Trial and errors


For 20 years Wilton Dedge has claimed his innocence of a rape for which he was convicted in Brevard County `Unlocking the evidence, June 29,2000`. After pushing for DNA testing that he believed would clear him -- and fighting to preserve evidence so it could eventually be tested -- he finally got his wish when a circuit judge ordered the tests last year.

When Dedge was convicted of the rape in 1982, the jury heard expert testimony about a hair lifted from the victim's bed sheet. The prosecutor said the hair likely came from her rapist.

DNA tests recently revealed that the hair does not belong to Dedge. Still, Brevard County prosecutor Robert Wayne Holmes says Dedge shouldn't get a new trial. "This test doesn't change a thing," says Holmes, who has consistently refused to review Dedge's conviction. "That was only one piece of the evidence that was used to convict him. The other evidence still stands."

Milton Hirsch, a Miami lawyer representing Dedge on behalf of the New York-based Innocence Project, is outraged. "Dedge has been locked up for 20 years and they are saying it doesn't mean anything? A new jury needs to hear this new information." Hirsch is filing a motion for a new trial.
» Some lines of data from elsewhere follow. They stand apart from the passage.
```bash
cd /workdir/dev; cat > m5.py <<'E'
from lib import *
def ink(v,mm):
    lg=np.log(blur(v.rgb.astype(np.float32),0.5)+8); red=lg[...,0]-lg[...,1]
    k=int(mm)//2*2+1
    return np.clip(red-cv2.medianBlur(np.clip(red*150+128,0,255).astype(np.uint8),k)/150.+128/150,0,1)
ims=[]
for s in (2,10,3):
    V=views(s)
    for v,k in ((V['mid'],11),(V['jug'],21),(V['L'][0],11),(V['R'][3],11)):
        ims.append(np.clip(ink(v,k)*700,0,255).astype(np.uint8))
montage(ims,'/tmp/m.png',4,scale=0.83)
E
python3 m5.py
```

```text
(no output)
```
DNA testing was not available at the time of Dedge's first trial. (A second trial in 1985 also found him guilty.) He is serving a life sentence at Cross City Correctional Institution.

Dedge has always maintained his innocence. The then-17-year-old woman who was attacked said a man entered her house, cut off her clothes, raped her and walked out without saying a word. Weeks later, after sheriff's deputies picked up Dedge's older brother and released him, Dedge himself went to authorities. After his conviction, he fought for six years to have the evidence tested. Prosecutors resisted, saying the time limit on appeals had expired. Then, last year, a judge ordered the tests.

The rape kit from which the recent DNA test was drawn consisted of one sperm cell and one hair, and had been stored for nearly two decades in the un-air-conditioned storeroom of the Brevard County Court House. The kit was sent to Reliagene Laboratories in New Orleans for testing. The sperm cell retrieved from the victim was so old and degraded that the test produced no conclusive result. That left the hair.

With the ruling on the hair, there is now no physical evidence at all that ties Dedge to the crime.

The case against Dedge has been characterized by one appellate judge as "minimal." It consisted of the testimony of a jailhouse snitch, contested scent evidence by a police dog and a disputed eyewitness identification. Originally the victim told police her attacker was 6-foot-1-inches tall and weighed 200 pounds. Dedge stands 5-feet-5-inches and weighed 145 at the time.

Dedge's case helped inspire a Florida law that will help prisoners by permitting DNA testing regardless of time constraints. That law goes into effect in October.